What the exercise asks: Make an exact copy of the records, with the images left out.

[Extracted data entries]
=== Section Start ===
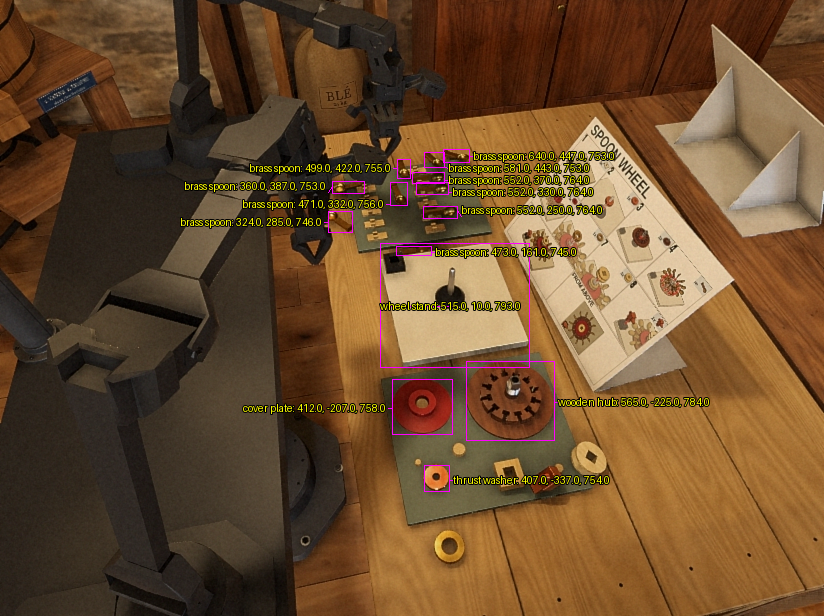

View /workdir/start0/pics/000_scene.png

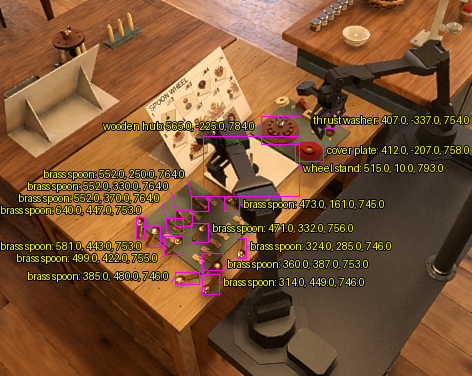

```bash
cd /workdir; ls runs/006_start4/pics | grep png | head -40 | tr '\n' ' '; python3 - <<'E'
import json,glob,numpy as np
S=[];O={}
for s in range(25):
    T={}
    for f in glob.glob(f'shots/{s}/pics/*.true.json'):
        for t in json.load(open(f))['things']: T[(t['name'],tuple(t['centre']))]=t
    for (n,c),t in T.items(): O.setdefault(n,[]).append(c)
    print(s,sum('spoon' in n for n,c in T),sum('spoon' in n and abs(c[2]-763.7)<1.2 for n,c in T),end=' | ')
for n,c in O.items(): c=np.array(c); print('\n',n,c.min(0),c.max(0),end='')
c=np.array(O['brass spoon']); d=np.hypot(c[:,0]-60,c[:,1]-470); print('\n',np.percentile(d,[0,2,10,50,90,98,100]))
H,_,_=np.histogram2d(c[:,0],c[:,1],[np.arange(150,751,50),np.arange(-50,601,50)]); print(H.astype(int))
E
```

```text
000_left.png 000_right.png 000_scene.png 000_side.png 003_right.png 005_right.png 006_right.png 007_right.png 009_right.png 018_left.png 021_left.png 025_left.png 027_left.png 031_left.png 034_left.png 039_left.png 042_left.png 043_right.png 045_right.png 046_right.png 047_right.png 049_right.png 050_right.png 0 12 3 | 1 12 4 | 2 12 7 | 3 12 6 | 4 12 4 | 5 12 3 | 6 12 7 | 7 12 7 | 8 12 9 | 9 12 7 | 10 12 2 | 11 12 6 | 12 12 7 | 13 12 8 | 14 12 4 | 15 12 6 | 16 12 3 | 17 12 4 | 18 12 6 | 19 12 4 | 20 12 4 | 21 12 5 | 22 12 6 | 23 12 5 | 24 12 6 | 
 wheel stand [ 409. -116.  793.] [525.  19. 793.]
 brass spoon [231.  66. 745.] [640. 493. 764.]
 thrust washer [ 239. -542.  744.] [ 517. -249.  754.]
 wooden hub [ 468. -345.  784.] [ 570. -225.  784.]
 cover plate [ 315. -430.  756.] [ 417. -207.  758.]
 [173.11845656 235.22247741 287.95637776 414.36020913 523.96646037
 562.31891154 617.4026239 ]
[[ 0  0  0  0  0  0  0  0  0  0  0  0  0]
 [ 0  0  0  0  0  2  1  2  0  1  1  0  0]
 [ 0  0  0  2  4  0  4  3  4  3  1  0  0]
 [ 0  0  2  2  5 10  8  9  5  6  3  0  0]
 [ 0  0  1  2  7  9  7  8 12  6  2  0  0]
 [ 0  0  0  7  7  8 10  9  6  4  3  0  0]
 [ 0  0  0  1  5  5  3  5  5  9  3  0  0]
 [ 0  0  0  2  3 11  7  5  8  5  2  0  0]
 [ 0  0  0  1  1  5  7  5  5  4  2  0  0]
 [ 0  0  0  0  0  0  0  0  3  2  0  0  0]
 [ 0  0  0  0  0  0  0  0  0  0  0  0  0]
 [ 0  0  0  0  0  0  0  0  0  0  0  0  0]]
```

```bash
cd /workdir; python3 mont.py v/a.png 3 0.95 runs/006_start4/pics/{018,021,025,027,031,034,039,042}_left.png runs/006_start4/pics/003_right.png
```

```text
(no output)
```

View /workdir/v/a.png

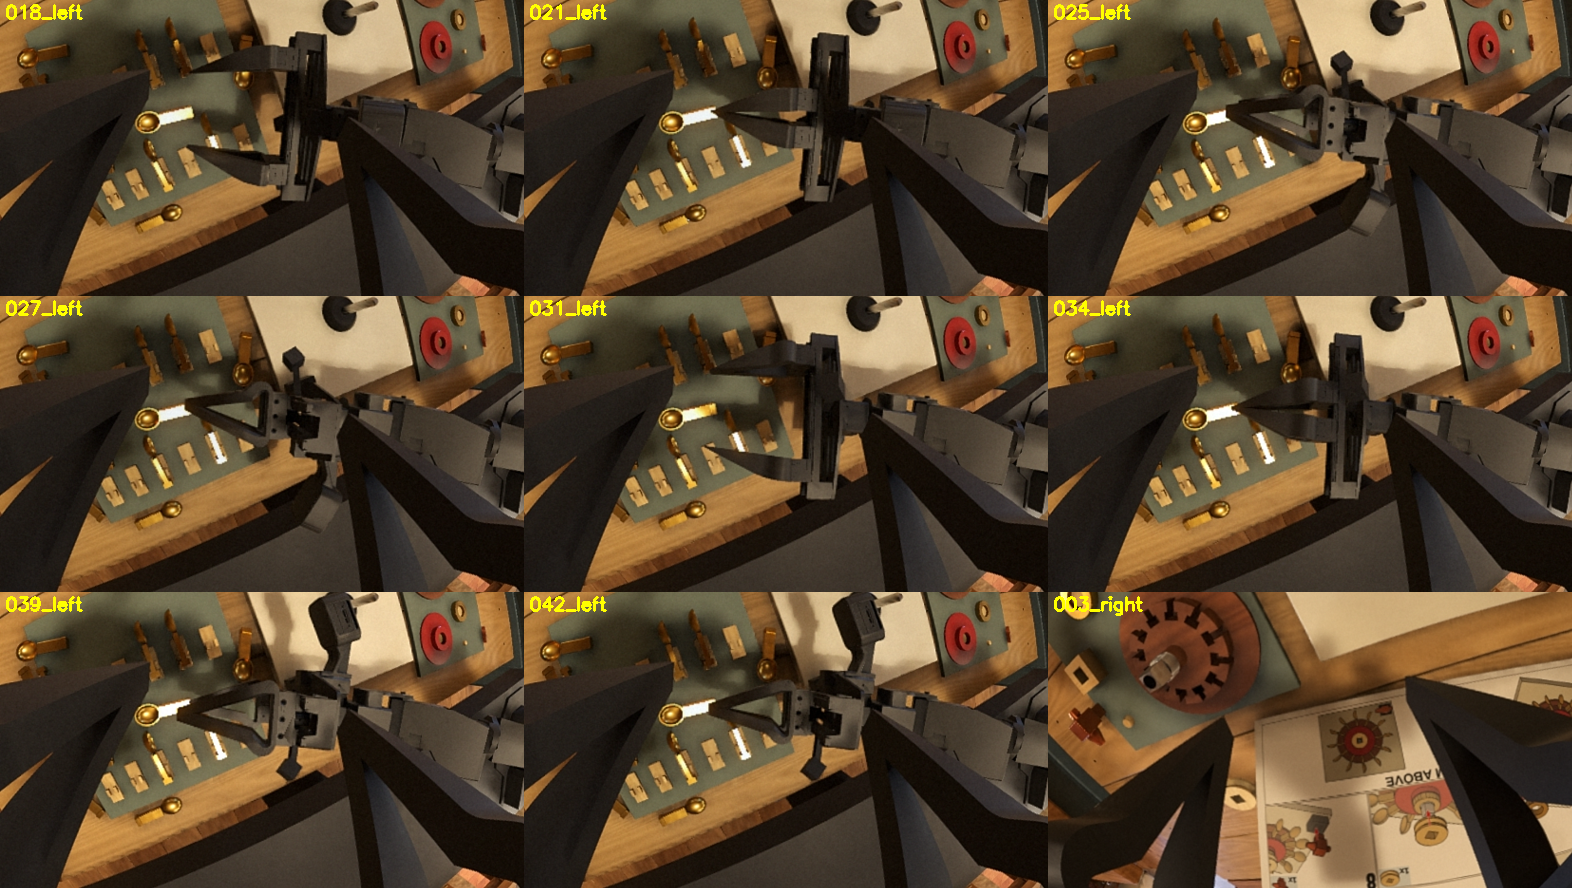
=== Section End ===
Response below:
View /workdir/start0/pics/000_scene.png


```bash
cd /workdir; ls runs/006_start4/pics | grep png | head -40 | tr '\n' ' '; python3 - <<'E'
import json,glob,numpy as np
S=[];O={}
for s in range(25):
    T={}
    for f in glob.glob(f'shots/{s}/pics/*.true.json'):
        for t in json.load(open(f))['things']: T[(t['name'],tuple(t['centre']))]=t
    for (n,c),t in T.items(): O.setdefault(n,[]).append(c)
    print(s,sum('spoon' in n for n,c in T),sum('spoon' in n and abs(c[2]-763.7)<1.2 for n,c in T),end=' | ')
for n,c in O.items(): c=np.array(c); print('\n',n,c.min(0),c.max(0),end='')
c=np.array(O['brass spoon']); d=np.hypot(c[:,0]-60,c[:,1]-470); print('\n',np.percentile(d,[0,2,10,50,90,98,100]))
H,_,_=np.histogram2d(c[:,0],c[:,1],[np.arange(150,751,50),np.arange(-50,601,50)]); print(H.astype(int))
E
```

```text
000_left.png 000_right.png 000_scene.png 000_side.png 003_right.png 005_right.png 006_right.png 007_right.png 009_right.png 018_left.png 021_left.png 025_left.png 027_left.png 031_left.png 034_left.png 039_left.png 042_left.png 043_right.png 045_right.png 046_right.png 047_right.png 049_right.png 050_right.png 0 12 3 | 1 12 4 | 2 12 7 | 3 12 6 | 4 12 4 | 5 12 3 | 6 12 7 | 7 12 7 | 8 12 9 | 9 12 7 | 10 12 2 | 11 12 6 | 12 12 7 | 13 12 8 | 14 12 4 | 15 12 6 | 16 12 3 | 17 12 4 | 18 12 6 | 19 12 4 | 20 12 4 | 21 12 5 | 22 12 6 | 23 12 5 | 24 12 6 | 
 wheel stand [ 409. -116.  793.] [525.  19. 793.]
 brass spoon [231.  66. 745.] [640. 493. 764.]
 thrust washer [ 239. -542.  744.] [ 517. -249.  754.]
 wooden hub [ 468. -345.  784.] [ 570. -225.  784.]
 cover plate [ 315. -430.  756.] [ 417. -207.  758.]
 [173.11845656 235.22247741 287.95637776 414.36020913 523.96646037
 562.31891154 617.4026239 ]
[[ 0  0  0  0  0  0  0  0  0  0  0  0  0]
 [ 0  0  0  0  0  2  1  2  0  1  1  0  0]
 [ 0  0  0  2  4  0  4  3  4  3  1  0  0]
 [ 0  0  2  2  5 10  8  9  5  6  3  0  0]
 [ 0  0  1  2  7  9  7  8 12  6  2  0  0]
 [ 0  0  0  7  7  8 10  9  6  4  3  0  0]
 [ 0  0  0  1  5  5  3  5  5  9  3  0  0]
 [ 0  0  0  2  3 11  7  5  8  5  2  0  0]
 [ 0  0  0  1  1  5  7  5  5  4  2  0  0]
 [ 0  0  0  0  0  0  0  0  3  2  0  0  0]
 [ 0  0  0  0  0  0  0  0  0  0  0  0  0]
 [ 0  0  0  0  0  0  0  0  0  0  0  0  0]]
```

```bash
cd /workdir; python3 mont.py v/a.png 3 0.95 runs/006_start4/pics/{018,021,025,027,031,034,039,042}_left.png runs/006_start4/pics/003_right.png
```

```text
(no output)
```

View /workdir/v/a.png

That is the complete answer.